Von der Meta- zur Realpolitik?

Bis 2013 hielt sich die „Neue Rechte“ weitestgehend von der bundesdeutschen Parteipolitik fern. Stattdessen bemühte sie sich getreu ihrem „metapolitischen“ Selbstverständnis auf publizistischem Weg um die Beeinflussung von Diskursen.

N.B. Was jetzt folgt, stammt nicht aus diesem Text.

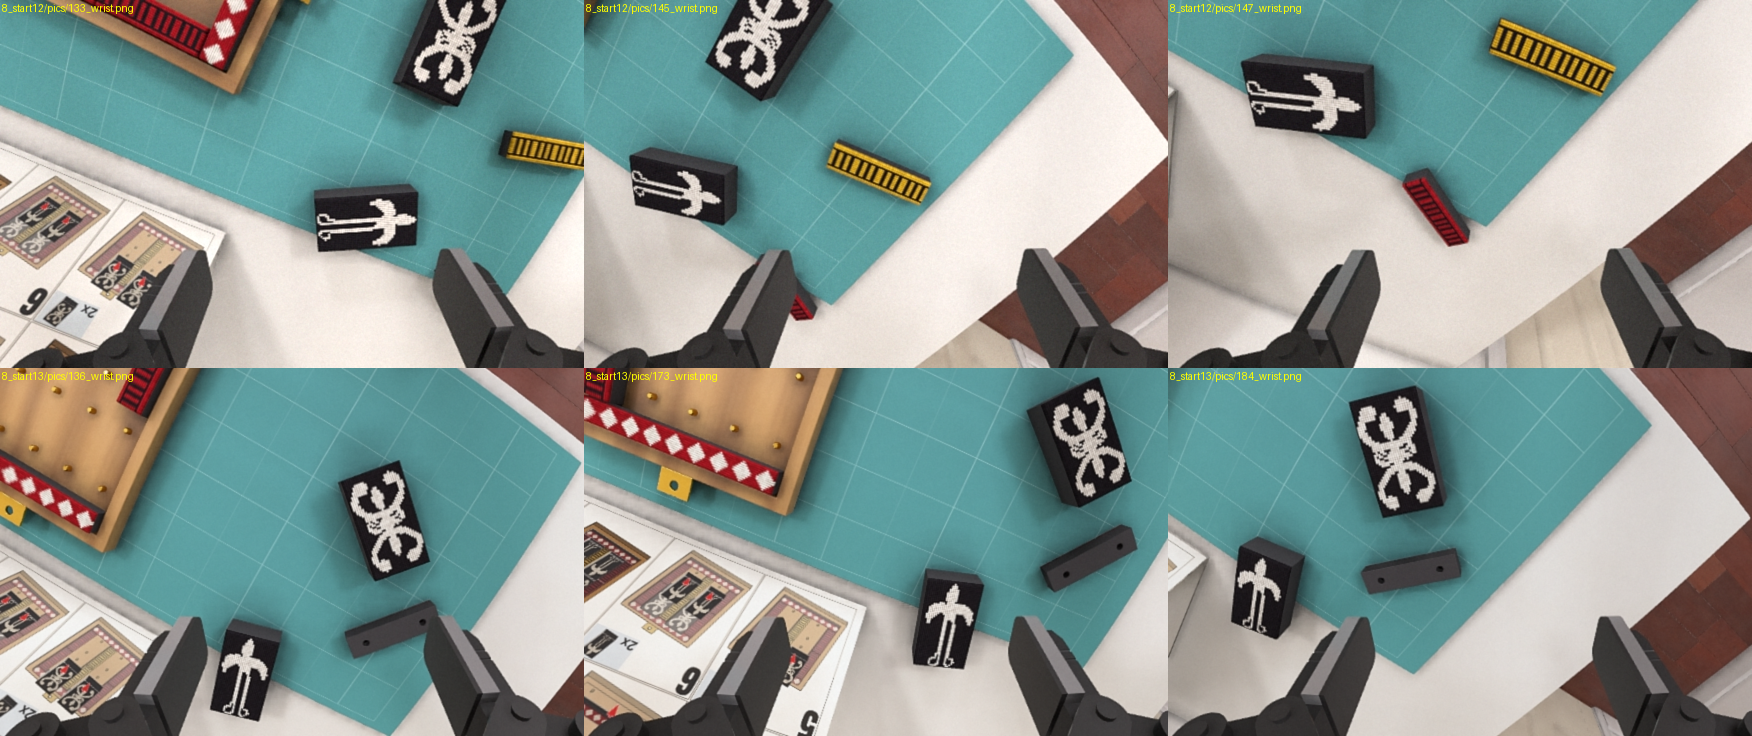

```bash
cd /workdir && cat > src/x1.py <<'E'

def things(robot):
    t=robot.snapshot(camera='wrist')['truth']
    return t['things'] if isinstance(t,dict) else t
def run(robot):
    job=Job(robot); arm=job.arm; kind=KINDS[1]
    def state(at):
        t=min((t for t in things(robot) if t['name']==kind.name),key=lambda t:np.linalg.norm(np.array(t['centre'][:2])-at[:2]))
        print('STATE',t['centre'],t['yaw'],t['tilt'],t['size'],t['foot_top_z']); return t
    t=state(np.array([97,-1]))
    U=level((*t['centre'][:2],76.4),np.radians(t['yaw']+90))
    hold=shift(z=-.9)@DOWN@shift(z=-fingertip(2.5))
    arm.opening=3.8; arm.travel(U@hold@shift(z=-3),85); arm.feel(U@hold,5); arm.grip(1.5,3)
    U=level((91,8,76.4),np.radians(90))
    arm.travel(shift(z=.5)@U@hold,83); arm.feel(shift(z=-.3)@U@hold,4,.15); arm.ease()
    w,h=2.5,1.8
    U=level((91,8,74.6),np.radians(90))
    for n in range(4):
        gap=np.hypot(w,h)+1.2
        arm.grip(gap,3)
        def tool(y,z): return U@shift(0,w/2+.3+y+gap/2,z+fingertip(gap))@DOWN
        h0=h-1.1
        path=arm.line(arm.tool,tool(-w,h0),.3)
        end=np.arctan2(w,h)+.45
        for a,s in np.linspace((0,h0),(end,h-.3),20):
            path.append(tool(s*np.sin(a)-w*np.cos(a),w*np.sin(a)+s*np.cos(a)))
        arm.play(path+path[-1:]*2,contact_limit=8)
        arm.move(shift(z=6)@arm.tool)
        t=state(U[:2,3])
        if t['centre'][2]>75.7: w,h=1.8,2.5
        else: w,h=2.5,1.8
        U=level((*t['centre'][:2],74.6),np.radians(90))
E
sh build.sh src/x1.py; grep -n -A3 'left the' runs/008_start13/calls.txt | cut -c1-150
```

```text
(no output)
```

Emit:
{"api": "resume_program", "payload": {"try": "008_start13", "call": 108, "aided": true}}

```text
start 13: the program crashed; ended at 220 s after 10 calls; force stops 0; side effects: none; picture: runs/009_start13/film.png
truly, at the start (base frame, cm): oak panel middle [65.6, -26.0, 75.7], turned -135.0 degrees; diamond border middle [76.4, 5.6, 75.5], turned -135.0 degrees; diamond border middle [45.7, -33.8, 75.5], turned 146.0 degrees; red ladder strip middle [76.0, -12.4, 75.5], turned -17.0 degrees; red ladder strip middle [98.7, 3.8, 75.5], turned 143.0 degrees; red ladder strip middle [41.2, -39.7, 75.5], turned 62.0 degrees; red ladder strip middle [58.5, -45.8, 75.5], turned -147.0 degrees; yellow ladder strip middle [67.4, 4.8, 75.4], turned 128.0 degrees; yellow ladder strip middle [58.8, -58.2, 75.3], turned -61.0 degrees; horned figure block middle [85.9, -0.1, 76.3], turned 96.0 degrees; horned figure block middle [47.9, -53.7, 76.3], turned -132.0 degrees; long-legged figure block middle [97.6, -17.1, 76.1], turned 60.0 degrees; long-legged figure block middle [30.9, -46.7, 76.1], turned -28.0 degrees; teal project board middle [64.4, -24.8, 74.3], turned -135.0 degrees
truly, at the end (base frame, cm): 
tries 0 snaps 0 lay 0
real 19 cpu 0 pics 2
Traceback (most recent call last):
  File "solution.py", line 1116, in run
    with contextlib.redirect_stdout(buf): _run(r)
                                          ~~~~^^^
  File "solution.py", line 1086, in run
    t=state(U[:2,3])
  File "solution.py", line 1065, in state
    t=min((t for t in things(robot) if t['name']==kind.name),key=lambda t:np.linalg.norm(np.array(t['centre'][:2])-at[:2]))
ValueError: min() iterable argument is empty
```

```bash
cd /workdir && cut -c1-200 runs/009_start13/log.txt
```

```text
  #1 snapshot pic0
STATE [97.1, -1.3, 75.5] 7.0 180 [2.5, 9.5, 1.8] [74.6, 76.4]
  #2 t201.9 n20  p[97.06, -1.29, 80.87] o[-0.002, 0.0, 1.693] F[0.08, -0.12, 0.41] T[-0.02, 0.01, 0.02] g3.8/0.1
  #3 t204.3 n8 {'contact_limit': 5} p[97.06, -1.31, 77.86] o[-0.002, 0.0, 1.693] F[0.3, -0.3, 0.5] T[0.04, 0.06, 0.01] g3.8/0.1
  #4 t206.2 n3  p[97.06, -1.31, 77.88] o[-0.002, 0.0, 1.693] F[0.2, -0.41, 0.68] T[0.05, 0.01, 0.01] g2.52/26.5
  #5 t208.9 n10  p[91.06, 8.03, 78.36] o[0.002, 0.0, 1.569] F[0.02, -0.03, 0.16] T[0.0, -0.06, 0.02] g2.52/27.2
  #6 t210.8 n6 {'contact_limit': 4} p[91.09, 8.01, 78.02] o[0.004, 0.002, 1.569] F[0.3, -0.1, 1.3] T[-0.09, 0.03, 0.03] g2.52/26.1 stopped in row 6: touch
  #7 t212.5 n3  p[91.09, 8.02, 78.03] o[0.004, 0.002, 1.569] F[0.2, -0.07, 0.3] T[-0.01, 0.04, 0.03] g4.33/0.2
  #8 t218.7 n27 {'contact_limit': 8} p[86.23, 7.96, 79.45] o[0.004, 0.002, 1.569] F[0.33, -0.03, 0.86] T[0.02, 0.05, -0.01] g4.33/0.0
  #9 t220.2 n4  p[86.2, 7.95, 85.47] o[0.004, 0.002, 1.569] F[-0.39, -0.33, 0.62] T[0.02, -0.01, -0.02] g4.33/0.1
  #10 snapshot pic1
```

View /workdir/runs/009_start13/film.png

Doch inzwischen sucht sowohl das eher pragmatisch ausgerichtete neurechte Lager um die Wochenzeitung „Junge Freiheit“ (JF) als auch das militantere Umfeld des „Instituts für Staatspolitik“ (IfS) um den Verleger Götz Kubitschek den Schulterschluss mit der Alternative für Deutschland (AfD).

Die JF unterstützt die moderateren Kräfte innerhalb der AfD bereits seit deren Gründung  im Jahr 2013 und gilt Beobachter*innen zufolge inzwischen als „inoffizielle Parteizeitung“. Der Wochenzeitung geht es dabei in erster Linie darum, ihre Positionen über die Vertretung der AfD im Parlament und eine perspektivisch erhoffte Regierungsbeteiligung der Rechtspartei salonfähig zu machen, um so die Entstehung eines gegenhegemonialen rechten Netzwerkes zu fördern. Von den offen völkischen Positionen des „Flügels“, einer innerparteilichen Gruppierung der AfD um Björn Höcke, grenzt sich die Wochenzeitung hingegen regelmäßig explizit ab.

 

Richard Siegert während seines Vortrages

Die Verbindungslinien zwischen JF und AfD reichen bis in den Bundestag hinein, wo mehrere Abgeordnete der Partei, darunter auch die Co-Vorsitzende der Fraktion Alice Weidel, ehemalige und aktuelle Autor*innen des Wochenblattes beschäftigen (auf der Website der Taz findet sich ein detaillierter Überblick über diese und weitere Verstrickungen von AfD und verschiedenen anderen (neu)rechten Akteur*innen).

Neben dem JF-Lager hat nach anfänglichen Vorbehalten mittlerweile auch das Umfeld des IfS die AfD für sich entdeckt – und zwar insbesondere jenen Rechtsaußen-Flügel der Partei, von dem die JF sich zu distanzieren versucht. Nimmt man die Äußerungen von Leuten wie Kubitschek und Höcke ernst, geht es diesem zweiten Lager nicht um Anschlussfähigkeit in der Mehrheitsgesellschaft und einen parlamentarischen Marsch durch die Institutionen.

Als „fundamentaloppositionelle Bewegungspartei“ habe die AfD, wie Höcke während seiner berüchtigten Dresdner Rede im Januar 2017 betonte, vielmehr die Aufgabe „diesen Staat, den wir erhalten wollen, vor den verbrauchten politischen Altparteien zu schützen, die ihn nur missbrauchen, um ihn abzuschaffen.“ Höcke geht es nach eigener Aussage in erster Linie darum, die Partei in den Dienst außerparlamentarischer Bewegungen wie PEGIDA zu stellen.

Kubitschek und das IfS-Umfeld wollen die Entwicklung der AfD aktiv in eine solche Richtung mitgestalten. Für den Oberstleutnant der Reserve ist die AfD inzwischen „innerhalb eines strukturell immer stabiler werdenden Widerstandsmilieus der parteipolitische Baustein.“ Dieses Milieu umfasst auch für Kubischek außerparlamentarische Massenbewegungen wie PEGIDA, wo sowohl er selbst als auch Höcke schon mehrfach als Redner aufgetreten sind.

Die Differenzen zwischen den beiden Lagern der „Neuen Rechten“ sind jedoch eher strategischer denn ideologischer Natur. Denn sowohl die JF als auch das IfS verfolgen wie schon ihre Vordenker der „Konservativen Revolution“ das Projekt eines autoritären Staatsumbaus. Vor dem Hintergrund dieses Vorhabens und der aktuellen Bündelung verschiedener rechter Kräfte durch die AfD, deren Aufstieg ohne die jahrelangen Vorarbeiten der „Neuen Rechten“ kaum denkbar gewesen wäre, sollte das Potenzial einer völkisch-autoritären Massenbewegung – manche Auror*innen sprechen auch von Faschisierung – nicht unterschätzt werden.